Quando eu quis voar e outros pássaros chamei para comigo ruflar, e todos aceitaram as alturas beijar, não pensei quão difícil é sair do chão sem uma arapuca a esperar.

Quando eu quis voar e voei bem alto sem sair do chão e nem caminhar, percebi que o voo também é o sonhar, o querer distante se impossível subir e sentir a lua brilhar.

Quando eu quis voar e um pássaro mais velho me pôs a ensinar que muitas armadilhas eu iria encontrar, não imaginei que abrindo a porta não podia sequer caminhar.

Quando eu quis voar e me fiz de herói para a glória alcançar, e me fiz de mito na mitologia que há, não tinha percebido que os deuses morreram sem poder voar.

Quando eu quis voar e do alto o mais alto eu poder gritar, dizer que a liberdade é o que deve ao homem restar, ninguém me ouviria para acreditar.
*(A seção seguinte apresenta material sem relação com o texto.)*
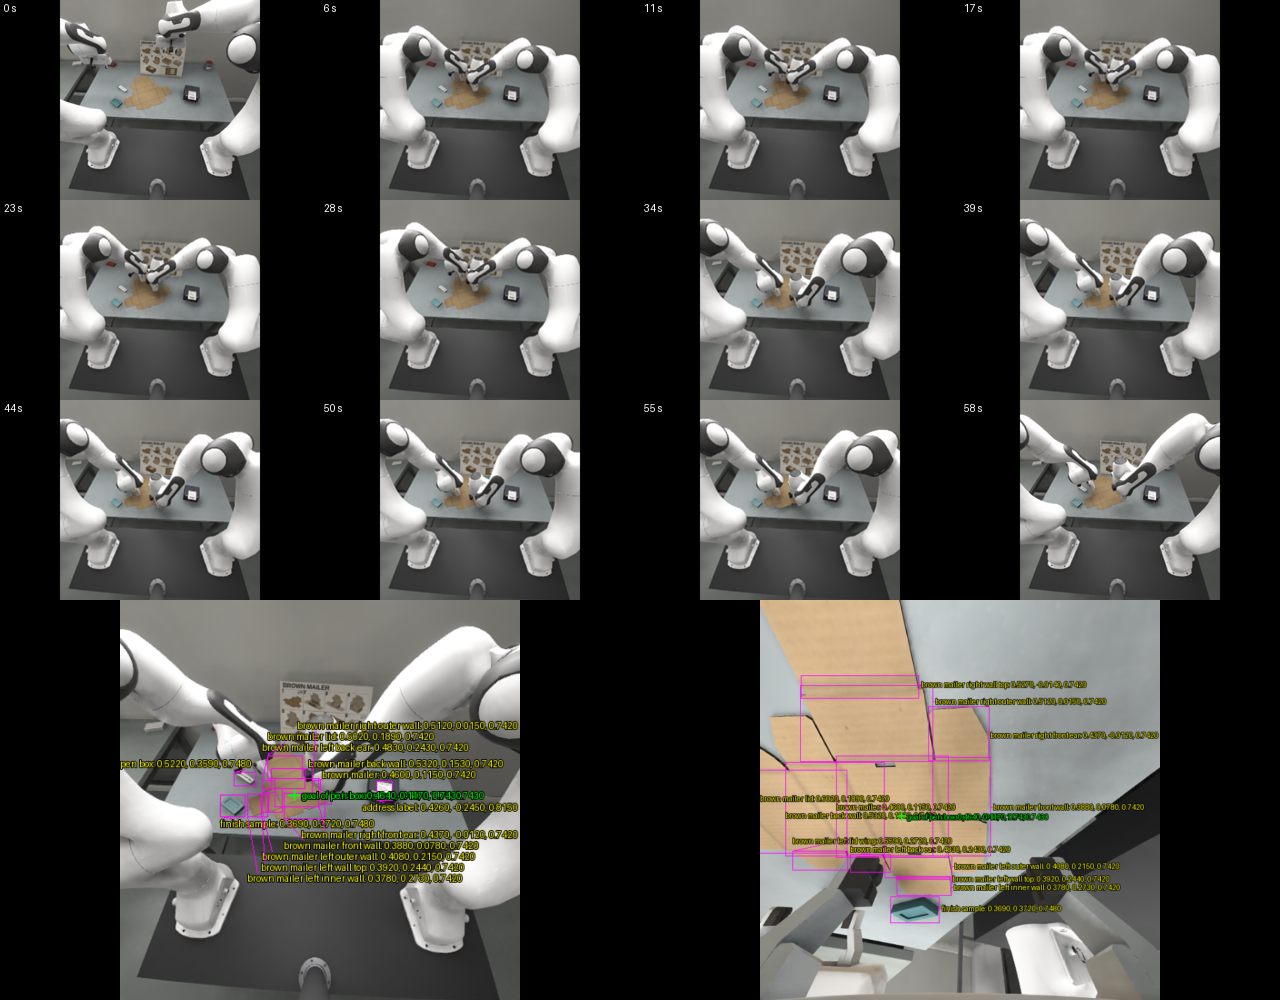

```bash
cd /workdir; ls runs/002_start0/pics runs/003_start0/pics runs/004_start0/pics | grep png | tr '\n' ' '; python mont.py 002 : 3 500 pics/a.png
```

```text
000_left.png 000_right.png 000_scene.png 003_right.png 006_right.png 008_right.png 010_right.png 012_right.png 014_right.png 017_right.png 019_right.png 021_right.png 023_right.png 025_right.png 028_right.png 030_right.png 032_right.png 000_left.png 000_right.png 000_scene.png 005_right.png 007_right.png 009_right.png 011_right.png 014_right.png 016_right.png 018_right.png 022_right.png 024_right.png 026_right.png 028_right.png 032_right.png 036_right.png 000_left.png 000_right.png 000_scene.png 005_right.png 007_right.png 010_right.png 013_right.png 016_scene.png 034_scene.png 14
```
Quando eu quis voar, Fernão Capelo Gaivota a me acompanhar, um Messias de asas sempre a me guiar, contentei-me em bater as asas e depois chorar.

Quando eu quis voar e por que voar é o maior sonho que há, não quis chegar aos céus nem a mão sagrada beijar, mas ao longe minha força poder ao divino mostrar.

Quando eu quis voar e assustei-me logo ao acordar, restou-me a lição a me acompanhar: vá além do sonho por que além do horizonte será possível chegar.